Prolog: deduction given that items can be in exactly one of two sets, with set sizes known

Question

I have 5 people in a room. I'll be writing rules to determine whether the people are happy or sad. However, before I even start with that, I have the overlying knowledge that - of the 5 - exactly 3 are happy and 2 are sad (and none can be both). It should therefore be possible to make deductions based on this: if - by any means - I know who the three happy people are, then I can deduce the two sad people, and vice versa.

What I've got so far is as follows:

person(bob).
person(tim).
person(steve).
person(roy).
person(jack).

sad(bob).
sad(tim).

happy(X) :-
  person(X),
  \+ sad(X),
  findall(Y, sad(Y), YS),
  length(YS, 2).

When asked happy(X), Prolog will give me Roy, Steve and Jack, because it already knows who the two sad people are. Problem: I'm unable to define a sad/1 rule in the same manner, because of the mutual recursion with happy/1. I want to be able to add in rules such that the outcome in the above example remains the same, yet the following initialisation would list Bob and Tim as sad:

person(bob).
person(tim).
person(steve).
person(roy).
person(jack).

happy(steve).
happy(roy).
happy(jack).

Is there a better way I should be thinking about this? It's important that I'll be able to go on to later write more rules for sad/1 and happy/1, adding additional logic beyond the fact that deduction should be possible based on the knowledge that the 5 are split into 3 happy and 2 sad.

Answer 1

Sorting the logic out is a matter of consistency and avoiding conflicting meanings of a given predicate or fact.

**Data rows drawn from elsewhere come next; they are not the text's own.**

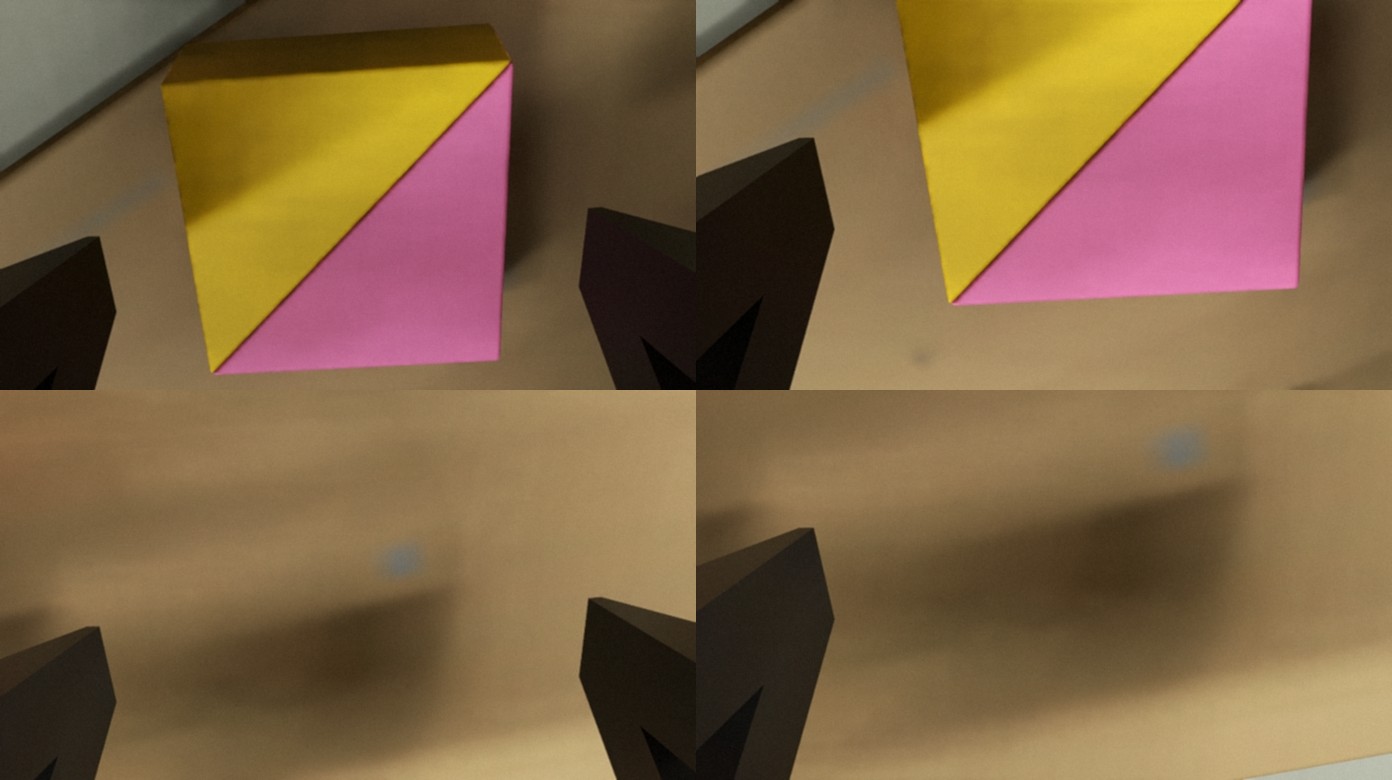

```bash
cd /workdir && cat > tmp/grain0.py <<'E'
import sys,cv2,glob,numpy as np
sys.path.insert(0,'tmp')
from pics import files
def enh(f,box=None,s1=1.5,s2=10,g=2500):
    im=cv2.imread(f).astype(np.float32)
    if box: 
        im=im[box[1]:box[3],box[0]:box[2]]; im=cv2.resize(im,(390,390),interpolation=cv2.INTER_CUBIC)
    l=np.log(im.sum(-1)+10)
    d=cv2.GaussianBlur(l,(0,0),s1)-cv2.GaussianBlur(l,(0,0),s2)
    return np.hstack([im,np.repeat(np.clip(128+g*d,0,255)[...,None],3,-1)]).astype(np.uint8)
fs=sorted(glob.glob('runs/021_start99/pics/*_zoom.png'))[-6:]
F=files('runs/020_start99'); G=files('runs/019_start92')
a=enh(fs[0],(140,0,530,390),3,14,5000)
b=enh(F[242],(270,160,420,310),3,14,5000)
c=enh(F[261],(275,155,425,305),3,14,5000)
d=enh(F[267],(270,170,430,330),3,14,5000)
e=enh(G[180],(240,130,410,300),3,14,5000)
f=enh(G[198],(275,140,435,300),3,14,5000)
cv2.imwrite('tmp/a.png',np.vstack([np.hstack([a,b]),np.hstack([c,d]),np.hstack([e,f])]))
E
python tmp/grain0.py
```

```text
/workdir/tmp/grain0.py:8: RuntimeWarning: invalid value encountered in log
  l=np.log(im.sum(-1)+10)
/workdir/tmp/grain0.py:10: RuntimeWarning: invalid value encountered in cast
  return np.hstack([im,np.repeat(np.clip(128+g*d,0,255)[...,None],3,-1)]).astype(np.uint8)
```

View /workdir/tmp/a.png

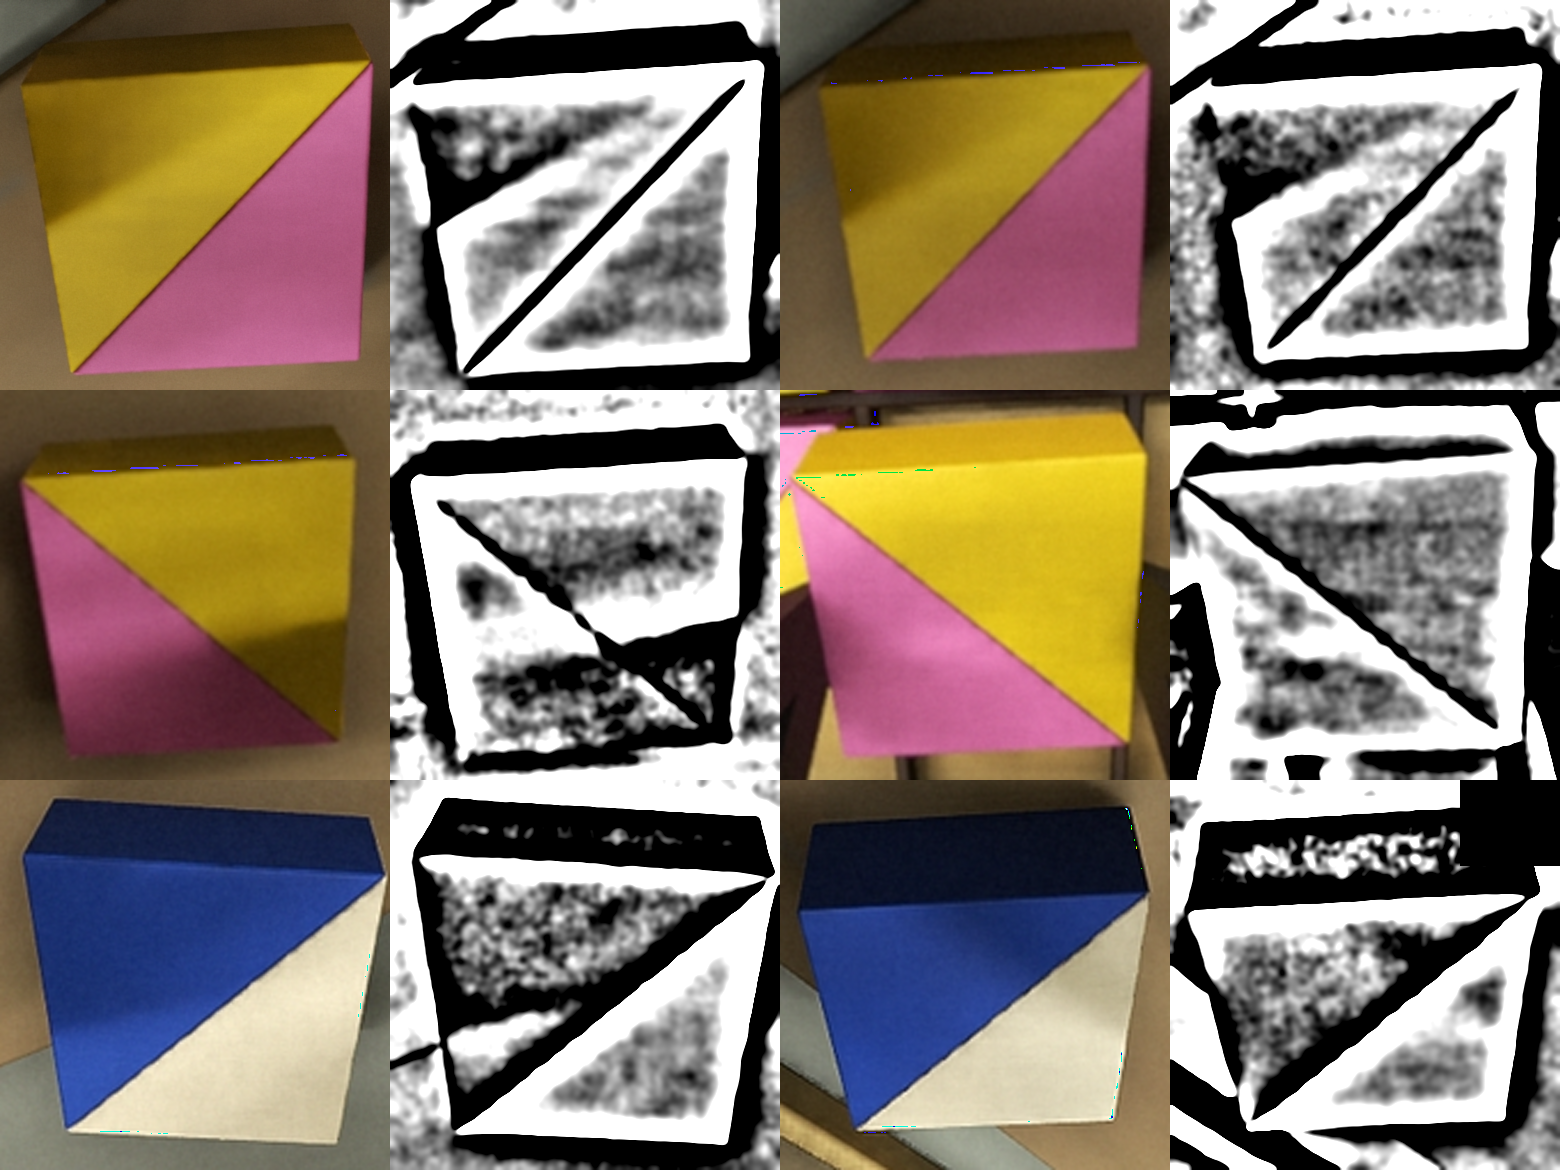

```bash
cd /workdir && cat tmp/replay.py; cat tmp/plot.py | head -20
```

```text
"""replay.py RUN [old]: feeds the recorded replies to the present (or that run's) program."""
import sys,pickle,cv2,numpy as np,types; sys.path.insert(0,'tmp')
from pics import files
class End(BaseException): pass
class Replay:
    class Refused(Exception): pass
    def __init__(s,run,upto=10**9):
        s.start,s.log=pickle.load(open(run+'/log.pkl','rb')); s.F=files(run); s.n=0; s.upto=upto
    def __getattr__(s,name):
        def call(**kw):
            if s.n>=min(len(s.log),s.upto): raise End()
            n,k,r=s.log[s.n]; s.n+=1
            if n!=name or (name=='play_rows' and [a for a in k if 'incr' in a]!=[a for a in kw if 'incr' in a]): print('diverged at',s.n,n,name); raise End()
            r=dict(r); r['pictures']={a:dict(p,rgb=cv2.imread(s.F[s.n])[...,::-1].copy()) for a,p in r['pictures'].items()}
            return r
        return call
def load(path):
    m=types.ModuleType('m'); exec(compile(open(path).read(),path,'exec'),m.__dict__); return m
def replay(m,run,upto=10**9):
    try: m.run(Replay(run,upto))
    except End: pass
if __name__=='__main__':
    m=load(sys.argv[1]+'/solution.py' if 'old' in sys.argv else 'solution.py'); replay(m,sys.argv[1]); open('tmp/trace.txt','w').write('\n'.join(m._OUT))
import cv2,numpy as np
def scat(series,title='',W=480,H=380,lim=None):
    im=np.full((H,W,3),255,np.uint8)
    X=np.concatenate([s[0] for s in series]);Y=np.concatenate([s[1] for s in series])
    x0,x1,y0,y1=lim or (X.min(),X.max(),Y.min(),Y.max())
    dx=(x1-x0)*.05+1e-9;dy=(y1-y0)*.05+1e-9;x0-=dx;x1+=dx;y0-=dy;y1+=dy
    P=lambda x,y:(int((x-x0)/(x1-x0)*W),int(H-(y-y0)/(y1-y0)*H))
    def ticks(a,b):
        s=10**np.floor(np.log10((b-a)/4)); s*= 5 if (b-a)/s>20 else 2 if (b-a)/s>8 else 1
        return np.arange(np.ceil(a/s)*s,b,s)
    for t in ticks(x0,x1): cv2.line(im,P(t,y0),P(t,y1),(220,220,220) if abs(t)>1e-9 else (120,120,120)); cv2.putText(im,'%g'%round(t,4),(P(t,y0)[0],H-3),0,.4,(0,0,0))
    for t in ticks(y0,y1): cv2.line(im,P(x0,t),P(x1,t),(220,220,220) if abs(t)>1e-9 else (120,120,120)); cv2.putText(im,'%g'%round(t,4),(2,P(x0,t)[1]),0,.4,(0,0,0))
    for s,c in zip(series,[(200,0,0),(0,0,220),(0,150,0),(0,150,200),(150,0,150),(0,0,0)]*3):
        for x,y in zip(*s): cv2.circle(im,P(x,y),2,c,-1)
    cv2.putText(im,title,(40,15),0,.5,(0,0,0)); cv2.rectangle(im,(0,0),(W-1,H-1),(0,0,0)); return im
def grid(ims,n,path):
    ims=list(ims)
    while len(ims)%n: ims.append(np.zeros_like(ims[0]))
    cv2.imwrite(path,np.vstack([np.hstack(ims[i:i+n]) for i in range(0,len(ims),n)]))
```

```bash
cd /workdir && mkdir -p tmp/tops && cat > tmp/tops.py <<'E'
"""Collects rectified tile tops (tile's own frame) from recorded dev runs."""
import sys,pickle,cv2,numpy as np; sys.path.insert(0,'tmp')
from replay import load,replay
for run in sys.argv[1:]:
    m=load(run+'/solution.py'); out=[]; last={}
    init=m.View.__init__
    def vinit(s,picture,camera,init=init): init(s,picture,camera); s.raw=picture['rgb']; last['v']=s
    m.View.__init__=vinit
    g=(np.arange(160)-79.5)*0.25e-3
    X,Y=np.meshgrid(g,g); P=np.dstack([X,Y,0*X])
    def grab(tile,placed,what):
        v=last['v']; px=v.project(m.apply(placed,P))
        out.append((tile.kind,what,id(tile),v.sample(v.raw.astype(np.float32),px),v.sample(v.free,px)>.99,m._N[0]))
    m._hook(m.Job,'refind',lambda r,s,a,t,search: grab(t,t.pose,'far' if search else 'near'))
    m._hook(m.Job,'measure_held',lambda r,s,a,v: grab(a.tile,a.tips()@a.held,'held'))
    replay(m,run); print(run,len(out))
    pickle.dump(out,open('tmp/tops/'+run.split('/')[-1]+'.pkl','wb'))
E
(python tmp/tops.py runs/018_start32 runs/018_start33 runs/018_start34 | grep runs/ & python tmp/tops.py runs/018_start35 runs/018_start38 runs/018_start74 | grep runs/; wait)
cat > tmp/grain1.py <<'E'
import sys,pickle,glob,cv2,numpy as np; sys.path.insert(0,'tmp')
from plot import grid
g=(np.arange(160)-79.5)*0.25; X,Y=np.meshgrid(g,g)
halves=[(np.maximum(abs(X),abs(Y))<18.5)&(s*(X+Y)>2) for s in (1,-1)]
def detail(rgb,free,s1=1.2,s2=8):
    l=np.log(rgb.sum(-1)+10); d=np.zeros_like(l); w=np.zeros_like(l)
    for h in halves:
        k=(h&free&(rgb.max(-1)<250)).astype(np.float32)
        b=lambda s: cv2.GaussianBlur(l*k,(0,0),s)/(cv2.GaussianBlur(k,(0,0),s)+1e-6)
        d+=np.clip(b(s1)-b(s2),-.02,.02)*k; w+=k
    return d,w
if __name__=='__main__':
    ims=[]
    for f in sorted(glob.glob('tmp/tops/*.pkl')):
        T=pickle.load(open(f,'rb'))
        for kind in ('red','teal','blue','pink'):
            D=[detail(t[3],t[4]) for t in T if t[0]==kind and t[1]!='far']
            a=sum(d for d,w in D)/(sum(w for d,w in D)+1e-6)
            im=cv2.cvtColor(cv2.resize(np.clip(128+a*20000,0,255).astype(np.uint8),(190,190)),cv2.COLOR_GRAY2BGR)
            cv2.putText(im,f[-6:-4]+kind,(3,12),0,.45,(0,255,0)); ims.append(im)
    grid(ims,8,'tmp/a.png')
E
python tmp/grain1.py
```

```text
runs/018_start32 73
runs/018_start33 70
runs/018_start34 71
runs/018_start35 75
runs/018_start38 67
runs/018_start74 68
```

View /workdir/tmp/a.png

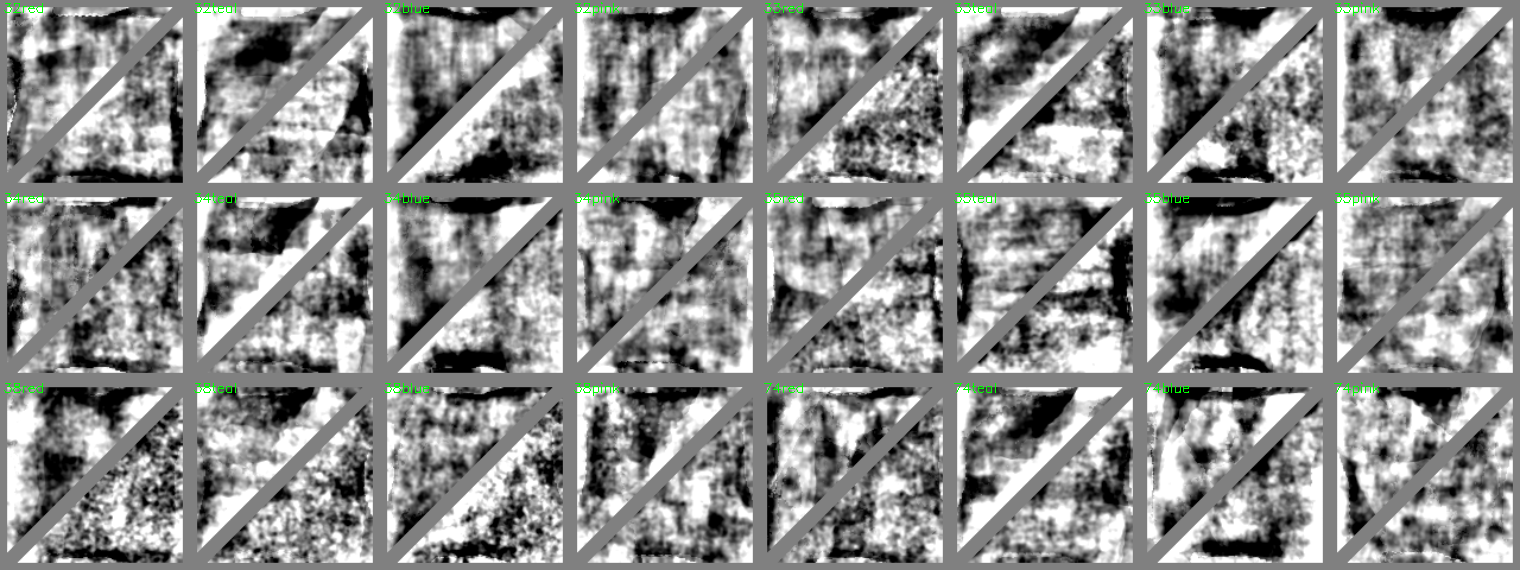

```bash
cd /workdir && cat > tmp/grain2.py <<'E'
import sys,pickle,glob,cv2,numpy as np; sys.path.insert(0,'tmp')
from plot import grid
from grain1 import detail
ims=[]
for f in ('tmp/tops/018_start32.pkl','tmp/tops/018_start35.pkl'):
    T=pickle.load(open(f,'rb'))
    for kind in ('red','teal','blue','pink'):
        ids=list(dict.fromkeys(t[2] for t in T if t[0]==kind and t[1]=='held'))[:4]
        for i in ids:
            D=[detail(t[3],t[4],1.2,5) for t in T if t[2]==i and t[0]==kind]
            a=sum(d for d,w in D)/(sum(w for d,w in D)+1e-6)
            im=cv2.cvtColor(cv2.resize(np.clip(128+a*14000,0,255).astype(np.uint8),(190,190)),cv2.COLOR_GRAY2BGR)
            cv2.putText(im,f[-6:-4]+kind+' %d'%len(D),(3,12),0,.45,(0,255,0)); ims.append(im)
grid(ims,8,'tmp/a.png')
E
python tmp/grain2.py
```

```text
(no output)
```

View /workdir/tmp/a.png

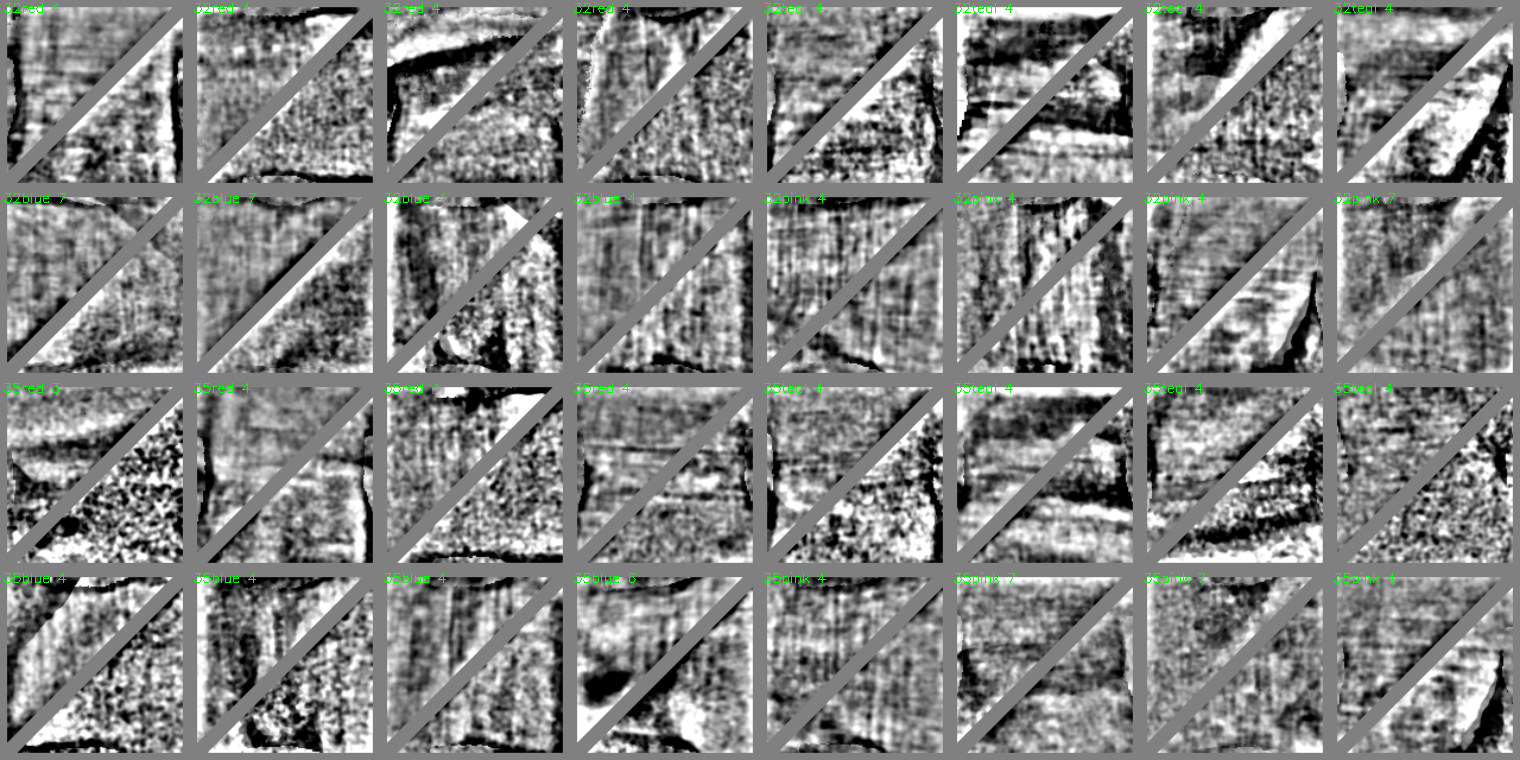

Your definition of sad/1 is currently a fact that results in one result for each backtrack to the query, sad(X). But your definition of happy/1 generates a list. That leaves you with how you want to define sad/1 to generate a list, which would be in conflict with your current definition of sad/1 as a query that is true if the argument is a sad person.

A more consistent approach would be define happy/1 to behave the way sad/1 behaves:

happy(X) :-
    person(X),
    \+ sad(X).

Then you can define your list versions:

happy_all(A) :-
    findall(X, happy(X), A).

sad_all(A) :-
    findall(X, sad(X), A).

Now the above assumes you have explicit facts for person/1 which defines the universe of all valid people, and sad/1 which defines who the sad ones are. It also assumes that if a person isn't sad, then they must be happy.

You could flip this around and explicitly define happy people with happy/1 facts, then define sad/1 in terms of people not being happy assuming that a person must be happy if they aren't sad:

sad(X) :-
    person(X),
    \+ sad(X).

And the happy_all/1 and sad_all/1 predicates will still apply.

If you want to mix your facts with happy/1 and sad/1, this can create a consistency issue: (1) cases where a person isn't defined as happy or sad... then what are they? and (2) what if a person is defined as both happy and sad?

Semantically, you may want to define both sad/1 and happy/1 explicitly if you are also allowing for someone not being either happy or sad. You can do this:

person(bob).
person(tim).
person(steve).
person(roy).
person(jack).

sad(bob).
sad(tim).

happy(steve).
happy(roy).

happy_all(A) :-
    findall(X, happy(X), A).

sad_all(A) :-
    findall(X, sad(X), A).

But not define predicates for happy/1 or sad/1 since they are already facts. That keeps things simple. We just don't know if jack is happy or sad.

But what if we want to say that if a person isn't happy or sad, then they must be happy and add that rule back in. To avoid the looping you mentioned, we don't to be mixing rule names with fact names. In that case:

person(bob).
person(tim).
person(steve).
person(roy).
person(jack).

sad(bob).
sad(tim).

happy(steve).
happy(roy).

% A person is happy if they are, in fact, happy
happy_person(X) :-
    happy(X),
% A person is happy if they are neither happy or sad
happy_person(X) :-
    person(X),
    \+ happy(X),
    \+ sad(X).

% A person is sad if they are, in fact, sad
sad_person(X) :-
    sad(X).

% Who are all the happy people?
happy_all(A) :-
    findall(X, happy_person(X), A).

% Who are all the sad people?
sad_all(A) :-
    findall(X, sad_person(X), A).

Answer 2

How about using clpb?

:- use_module(library(clpb)).

Sample query:

?- Hs = [Bob,Tim,Steve,Roy,Jack],
   sat(card([3],Hs)),                               % exactly three are happy.
   ( 
      Who =   sad, sat(~H_bob * ~H_tim)             % specify the sad ones ...
   ;  Who = happy, sat(H_jack * H_roy * H_steve)    %  ... OR the happy ones?
   ),
   labeling(Hs).
   Who =   sad, Bob = 0, Tim = 0, Jack = 1, Roy = 1, Steve = 1, Hs = [0,0,1,1,1]
;  Who = happy, Bob = 0, Tim = 0, Jack = 1, Roy = 1, Steve = 1, Hs = [0,0,1,1,1].